The runtime model is deliberately stateful. map writes durable feature records, review turns those into findings, report renders them, and revalidate checks whether a finding still holds after code changes. Provider calls go through codex exec with strict JSON schemas, which means the review output is machine-parseable and the CLI can reject malformed responses instead of guessing what the model meant.

The explicit patch loop is where clawpatch becomes more than a reviewer. fix takes a single finding ID, runs validation commands, and records a patch attempt without committing, pushing, or opening a PR on its own. That separation is useful for teams that want AI-generated edits but still require a human to inspect the worktree before anything leaves the branch.

clawpatch init
clawpatch map
clawpatch review --limit 3 --jobs 3
clawpatch show --finding <id>
clawpatch fix --finding <id>
clawpatch open-pr --patch <patchAttemptId> --draft

The sequence above initializes project state, creates feature slices, reviews a small batch in parallel, inspects a finding, generates one patch attempt, and turns that attempt into a draft PR only when you explicitly ask for it.
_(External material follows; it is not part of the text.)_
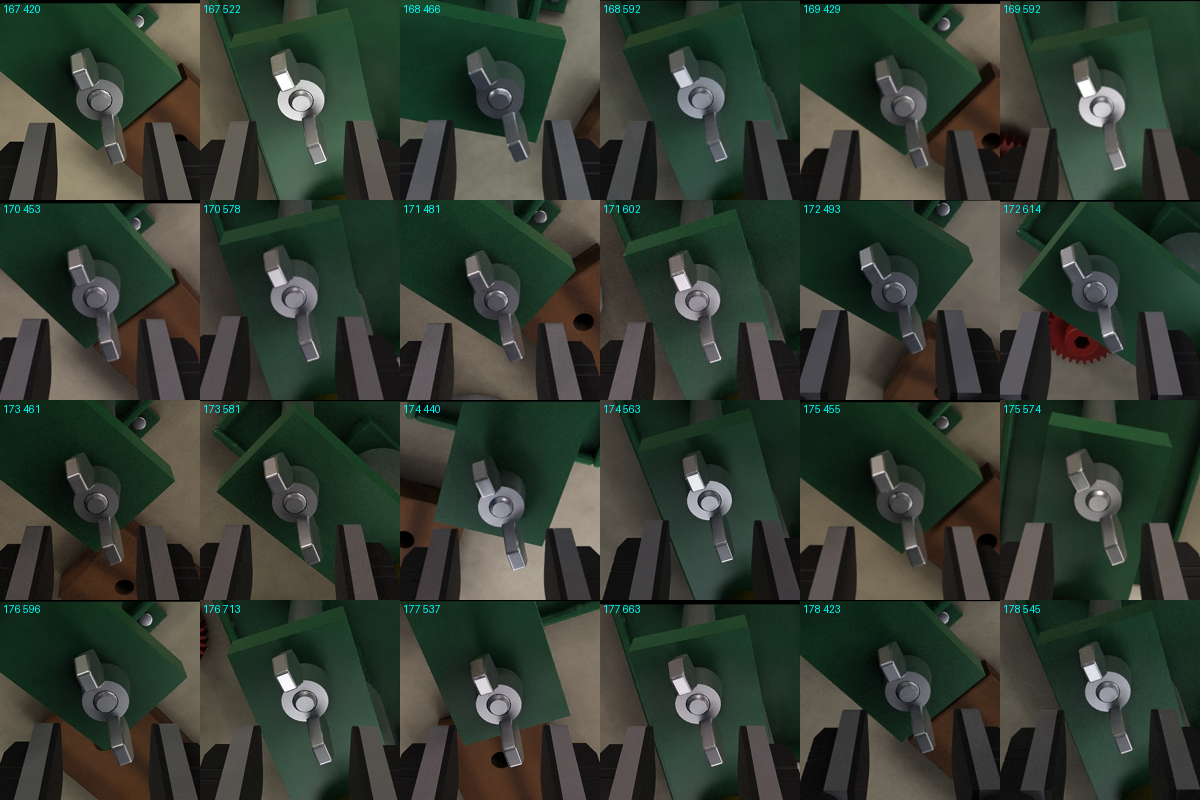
Expect .clawpatch/ artifacts to appear in the repo root, along with logs and report files that make the workflow resumable.

Pros and Cons of clawpatch

Pros:

  • Stateful findings pipeline keeps review, triage, patching, and revalidation tied to durable records instead of transient comments.
  • Strong monorepo support covers workspace packages, nested apps, and project metadata from Nx, Turborepo, Gradle, Maven, and .NET solutions.
  • Strict provider schema handling reduces ambiguity in model output and makes failures visible early.
  • Safe patch boundaries separate review from editing, and editing from commit or PR creation.
  • Useful CI output supports Markdown reports and JSON-shaped summaries that can feed automation.
  • Provider flexibility lets teams swap between local Codex, ACP-compatible agents, Grok Build, OpenCode, or mock providers for testing.

Cons:

  • Early CLI status means the feature set is still maturing, and deeper framework mappers are explicitly listed as next steps.
  • Manual review is still required after fix, so clawpatch is not an unattended auto-merge system.
  • Local agent dependency can be a blocker if your environment does not permit Codex or another compatible provider.
  • Stateful repo artifacts add .clawpatch/ files that teams need to understand and ignore appropriately.
  • Heuristic mapping is not omniscient; unusual architectures or heavily generated code can still need human guidance.

Getting Started with clawpatch

pnpm add -g clawpatch
clawpatch doctor
clawpatch init
clawpatch map
clawpatch review --limit 3

That install path gives you the global CLI, checks that the configured provider is available, and writes the initial .clawpatch/ state into the repo. If you are using the local Codex provider, set CLAWPATCH_CODEX_SANDBOX when you need a specific sandbox mode, then run clawpatch review or clawpatch ci on a branch with real changes.

For source installs, the repo also supports pnpm install, pnpm build, and pnpm link --global. That is the route to use if you want to hack on clawpatch itself or pin a local checkout while testing provider behavior.

Verdict

clawpatch is the strongest option for review-first, patch-later automation when you want local state, explicit validation, and broad monorepo support without handing the workflow to a hosted SaaS. Its biggest strength is the auditable feature/finding/patch model; its main caveat is that fix still needs human review. If you want controlled AI-assisted code review, clawpatch is worth adopting.